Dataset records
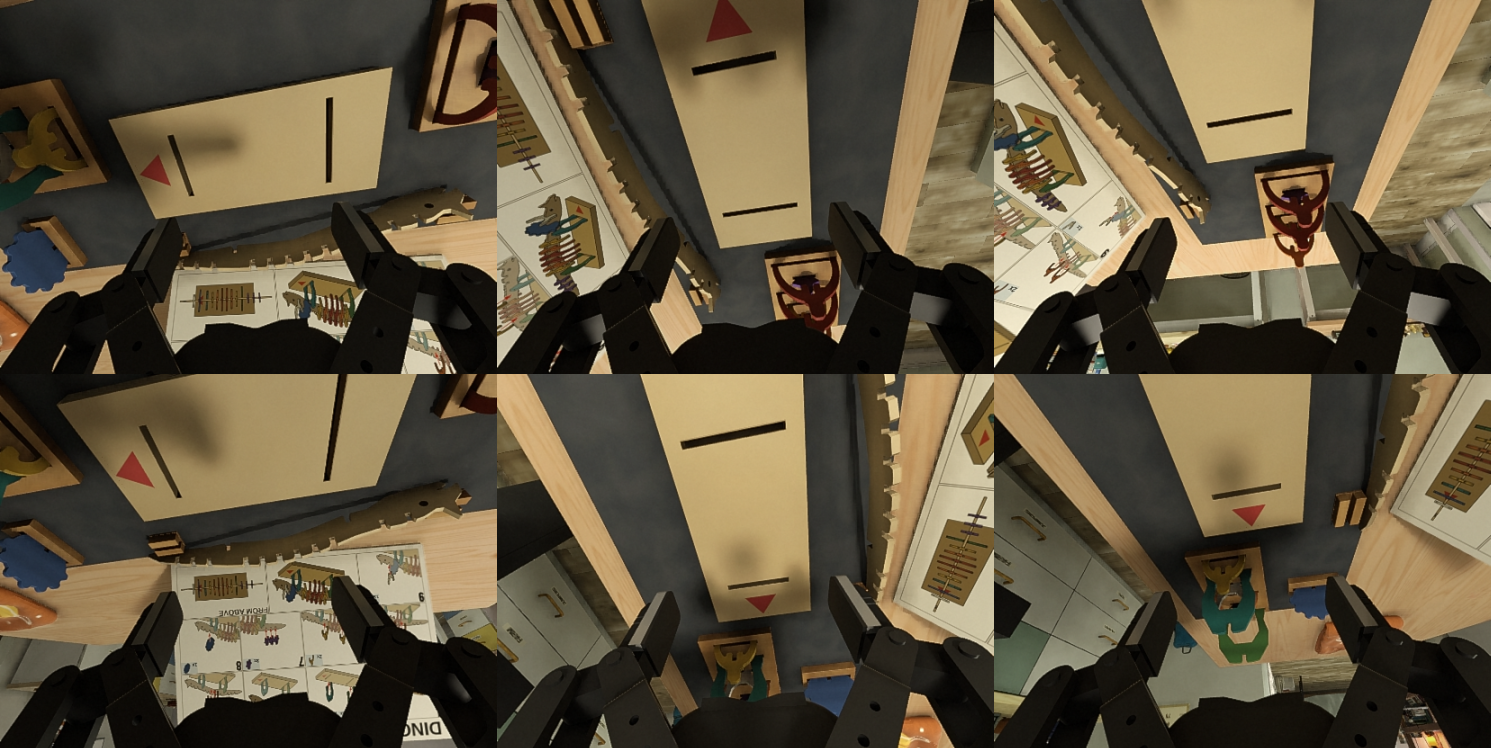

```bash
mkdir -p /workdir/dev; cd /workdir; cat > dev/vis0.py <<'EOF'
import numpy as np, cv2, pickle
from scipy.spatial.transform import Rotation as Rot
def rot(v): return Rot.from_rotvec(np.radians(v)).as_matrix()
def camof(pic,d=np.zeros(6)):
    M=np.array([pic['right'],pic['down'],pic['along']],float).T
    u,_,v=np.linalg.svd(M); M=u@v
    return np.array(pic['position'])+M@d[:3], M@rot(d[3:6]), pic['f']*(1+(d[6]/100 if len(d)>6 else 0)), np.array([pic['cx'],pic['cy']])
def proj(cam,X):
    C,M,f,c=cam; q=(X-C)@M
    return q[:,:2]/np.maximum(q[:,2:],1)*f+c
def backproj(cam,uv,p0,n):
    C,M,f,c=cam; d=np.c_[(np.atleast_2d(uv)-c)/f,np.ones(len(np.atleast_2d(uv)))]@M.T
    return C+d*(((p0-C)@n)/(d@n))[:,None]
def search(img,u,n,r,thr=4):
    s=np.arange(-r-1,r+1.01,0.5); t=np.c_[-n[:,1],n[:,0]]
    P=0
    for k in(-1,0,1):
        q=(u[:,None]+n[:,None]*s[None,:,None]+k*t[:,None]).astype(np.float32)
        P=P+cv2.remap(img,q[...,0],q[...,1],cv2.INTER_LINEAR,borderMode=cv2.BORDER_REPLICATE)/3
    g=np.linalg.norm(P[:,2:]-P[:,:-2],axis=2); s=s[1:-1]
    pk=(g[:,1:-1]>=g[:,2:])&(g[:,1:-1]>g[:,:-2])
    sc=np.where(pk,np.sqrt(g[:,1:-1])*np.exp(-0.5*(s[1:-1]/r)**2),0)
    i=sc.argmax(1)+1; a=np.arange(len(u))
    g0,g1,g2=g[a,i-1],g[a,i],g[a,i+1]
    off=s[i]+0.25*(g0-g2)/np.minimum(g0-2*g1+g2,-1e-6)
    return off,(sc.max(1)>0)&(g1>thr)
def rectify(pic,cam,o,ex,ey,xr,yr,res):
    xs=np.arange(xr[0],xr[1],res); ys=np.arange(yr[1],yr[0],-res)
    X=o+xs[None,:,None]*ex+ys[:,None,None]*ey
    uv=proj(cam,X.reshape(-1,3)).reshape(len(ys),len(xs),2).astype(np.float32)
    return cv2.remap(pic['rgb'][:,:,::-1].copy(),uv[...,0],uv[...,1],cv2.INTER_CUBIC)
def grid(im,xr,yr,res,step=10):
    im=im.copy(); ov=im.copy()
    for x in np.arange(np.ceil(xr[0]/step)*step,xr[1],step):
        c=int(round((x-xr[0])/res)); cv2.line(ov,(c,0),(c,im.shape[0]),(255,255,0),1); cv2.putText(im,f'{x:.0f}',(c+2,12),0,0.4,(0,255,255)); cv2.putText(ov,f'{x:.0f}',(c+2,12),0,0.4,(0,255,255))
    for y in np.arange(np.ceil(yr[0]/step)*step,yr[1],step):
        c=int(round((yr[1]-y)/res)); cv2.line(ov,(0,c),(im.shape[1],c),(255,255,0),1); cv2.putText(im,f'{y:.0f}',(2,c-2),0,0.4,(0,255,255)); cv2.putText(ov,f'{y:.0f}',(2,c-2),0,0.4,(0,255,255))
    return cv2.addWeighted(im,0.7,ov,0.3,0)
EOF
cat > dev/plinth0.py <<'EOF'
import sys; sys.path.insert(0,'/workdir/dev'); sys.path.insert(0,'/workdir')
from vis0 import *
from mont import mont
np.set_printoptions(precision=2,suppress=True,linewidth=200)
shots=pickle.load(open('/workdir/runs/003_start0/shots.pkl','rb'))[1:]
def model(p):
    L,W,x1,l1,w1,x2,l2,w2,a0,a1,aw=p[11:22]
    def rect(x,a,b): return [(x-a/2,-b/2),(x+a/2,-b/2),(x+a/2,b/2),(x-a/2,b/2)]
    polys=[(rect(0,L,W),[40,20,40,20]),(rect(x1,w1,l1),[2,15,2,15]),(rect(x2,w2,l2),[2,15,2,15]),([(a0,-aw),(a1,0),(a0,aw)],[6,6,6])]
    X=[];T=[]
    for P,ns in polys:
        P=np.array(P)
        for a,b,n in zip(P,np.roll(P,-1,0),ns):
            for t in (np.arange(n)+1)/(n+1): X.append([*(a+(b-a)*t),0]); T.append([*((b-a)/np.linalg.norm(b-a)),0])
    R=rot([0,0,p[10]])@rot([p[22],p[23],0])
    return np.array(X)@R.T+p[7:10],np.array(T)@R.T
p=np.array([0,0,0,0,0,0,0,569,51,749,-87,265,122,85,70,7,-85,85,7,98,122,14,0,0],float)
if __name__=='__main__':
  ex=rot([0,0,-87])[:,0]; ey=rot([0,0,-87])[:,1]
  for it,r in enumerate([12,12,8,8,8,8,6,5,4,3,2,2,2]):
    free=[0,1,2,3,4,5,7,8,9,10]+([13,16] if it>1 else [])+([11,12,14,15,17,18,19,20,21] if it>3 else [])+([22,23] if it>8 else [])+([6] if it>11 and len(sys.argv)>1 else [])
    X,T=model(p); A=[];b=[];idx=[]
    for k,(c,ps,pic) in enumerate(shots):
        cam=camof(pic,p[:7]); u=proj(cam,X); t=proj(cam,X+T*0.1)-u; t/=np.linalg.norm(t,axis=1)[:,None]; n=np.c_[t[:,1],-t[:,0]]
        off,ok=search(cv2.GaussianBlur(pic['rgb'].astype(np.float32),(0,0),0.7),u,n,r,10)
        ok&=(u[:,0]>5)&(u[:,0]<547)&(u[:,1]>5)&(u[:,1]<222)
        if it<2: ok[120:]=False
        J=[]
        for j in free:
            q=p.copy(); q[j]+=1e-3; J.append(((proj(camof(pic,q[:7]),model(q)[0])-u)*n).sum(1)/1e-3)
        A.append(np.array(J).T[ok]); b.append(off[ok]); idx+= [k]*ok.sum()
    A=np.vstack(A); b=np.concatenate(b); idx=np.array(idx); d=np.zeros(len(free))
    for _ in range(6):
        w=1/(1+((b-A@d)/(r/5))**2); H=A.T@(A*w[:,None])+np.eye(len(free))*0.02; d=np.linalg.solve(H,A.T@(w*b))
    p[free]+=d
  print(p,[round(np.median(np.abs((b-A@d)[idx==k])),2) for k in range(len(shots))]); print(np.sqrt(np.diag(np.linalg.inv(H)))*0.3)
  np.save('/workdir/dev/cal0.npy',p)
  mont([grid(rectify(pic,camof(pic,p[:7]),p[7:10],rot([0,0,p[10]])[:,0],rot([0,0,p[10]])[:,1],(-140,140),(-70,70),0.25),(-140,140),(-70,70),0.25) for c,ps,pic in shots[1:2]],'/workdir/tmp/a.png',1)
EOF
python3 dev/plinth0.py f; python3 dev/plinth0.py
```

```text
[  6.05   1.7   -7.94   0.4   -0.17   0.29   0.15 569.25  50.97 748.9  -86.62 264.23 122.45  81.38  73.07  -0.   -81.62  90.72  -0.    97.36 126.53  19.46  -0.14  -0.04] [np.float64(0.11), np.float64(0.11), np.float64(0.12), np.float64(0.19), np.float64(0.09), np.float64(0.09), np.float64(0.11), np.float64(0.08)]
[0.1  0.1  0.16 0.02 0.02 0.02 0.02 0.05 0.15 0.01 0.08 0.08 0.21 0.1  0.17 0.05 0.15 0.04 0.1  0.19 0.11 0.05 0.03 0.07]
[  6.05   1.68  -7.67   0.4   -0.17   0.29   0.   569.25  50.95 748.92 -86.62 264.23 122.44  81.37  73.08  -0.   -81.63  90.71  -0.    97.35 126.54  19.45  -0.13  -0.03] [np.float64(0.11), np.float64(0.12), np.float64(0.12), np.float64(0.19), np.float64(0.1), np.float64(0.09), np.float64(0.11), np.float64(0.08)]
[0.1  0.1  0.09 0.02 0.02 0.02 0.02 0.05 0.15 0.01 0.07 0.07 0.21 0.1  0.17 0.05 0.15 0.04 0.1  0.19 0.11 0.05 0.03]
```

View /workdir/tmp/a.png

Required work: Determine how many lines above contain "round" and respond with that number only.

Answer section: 3